IBGE: Com queda do desemprego no Rio e em Tocantins, Brasil mantém menor taxa da série histórica

Novo levantamento revela contrastes regionais e indica que o mercado segue forte, apesar de sinais de acomodação

A taxa de desemprego recuou no Rio de Janeiro e em Tocantins no terceiro trimestre de 2025, segundo dados da Pnad Contínua divulgados nesta sexta-feira (14) pelo IBGE. Nas demais 25 unidades da Federação, o indicador permaneceu estável, sem oscilações estatisticamente relevantes. O movimento reforça um cenário de acomodação gradual do mercado de trabalho, que segue, porém, com níveis historicamente baixos de desocupação.

Santa Catarina e Mato Grosso registraram as menores taxas do país, ambos com 2,3%. No outro extremo, Pernambuco manteve a maior taxa de desocupação do período, chegando a 10%.

Brasil mantém melhor resultado desde 2012

No acumulado nacional, o desemprego ficou em 5,6% no terceiro trimestre — o menor nível da série histórica iniciada em 2012. O mesmo patamar havia sido registrado nos trimestres móveis até julho e agosto deste ano. Os dados nacionais já haviam sido antecipados pelo IBGE em 31 de outubro e agora são detalhados por estado e demais recortes da pesquisa.

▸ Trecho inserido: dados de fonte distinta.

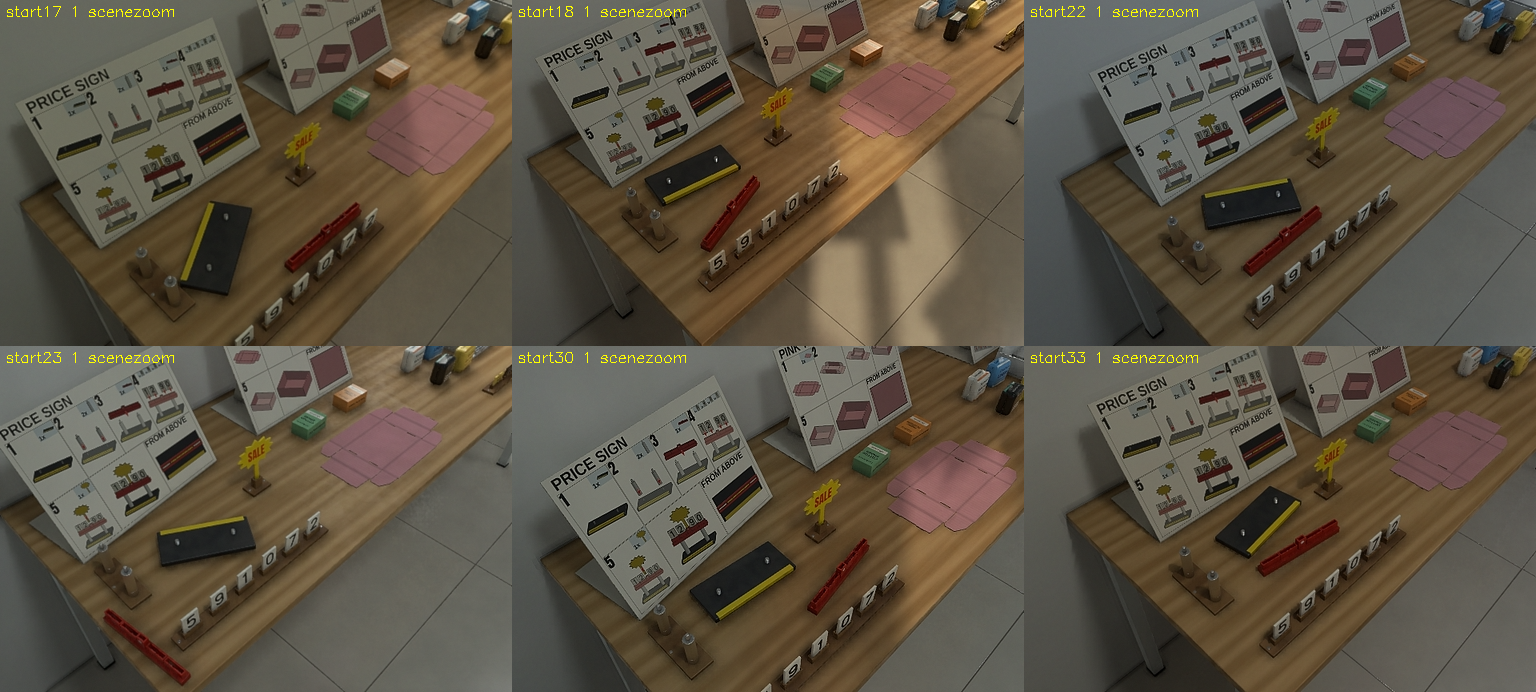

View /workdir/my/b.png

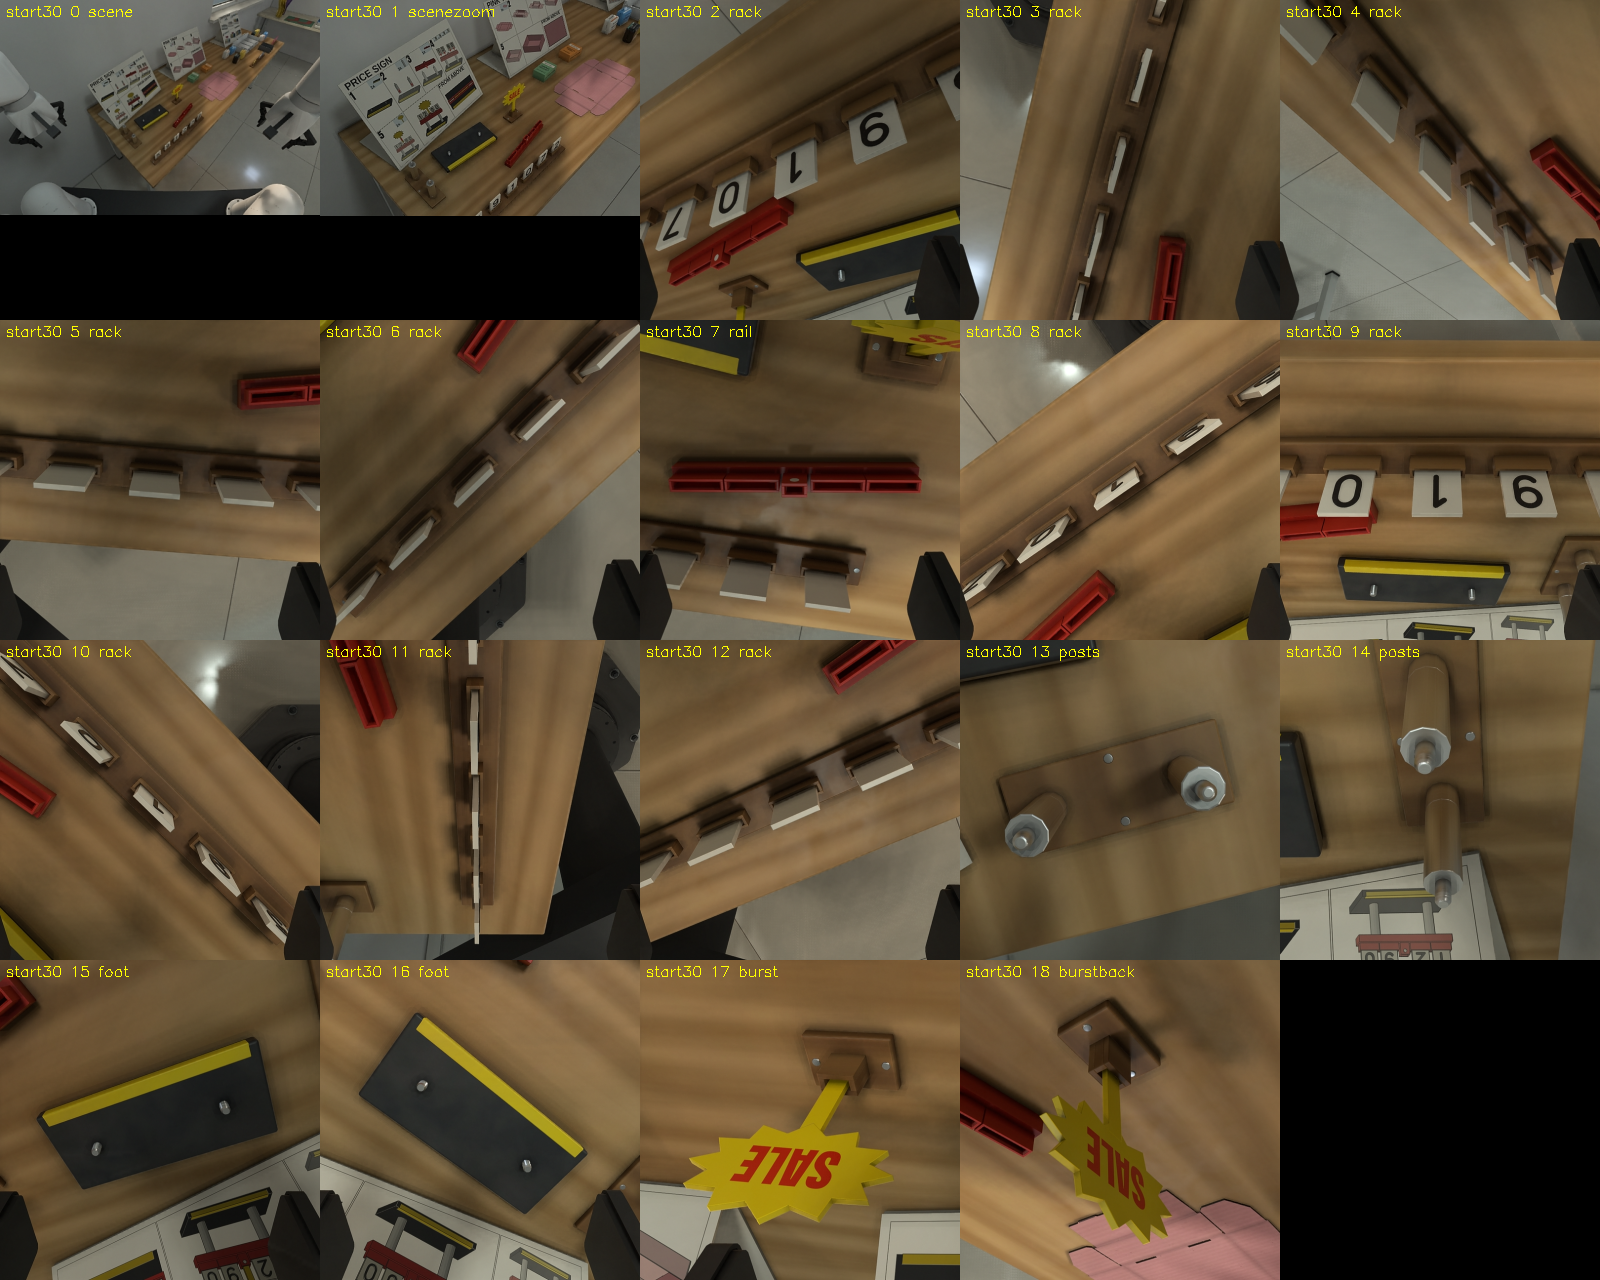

A Pnad Contínua é a principal ferramenta para medir o mercado de trabalho no país. Ela inclui vagas formais e informais, captando aberturas e fechamentos de postos com ou sem carteira assinada ou CNPJ.

Mercado de trabalho dá sinais de acomodação

Nos últimos anos, o mercado de trabalho brasileiro vem se recuperando, impulsionado por estímulos econômicos, transformações demográficas e mudanças tecnológicas. Economistas, no entanto, começam a observar estabilidade no ritmo de contratação e crescimento da renda, sugerindo que uma fase de maior acomodação pode estar se consolidando.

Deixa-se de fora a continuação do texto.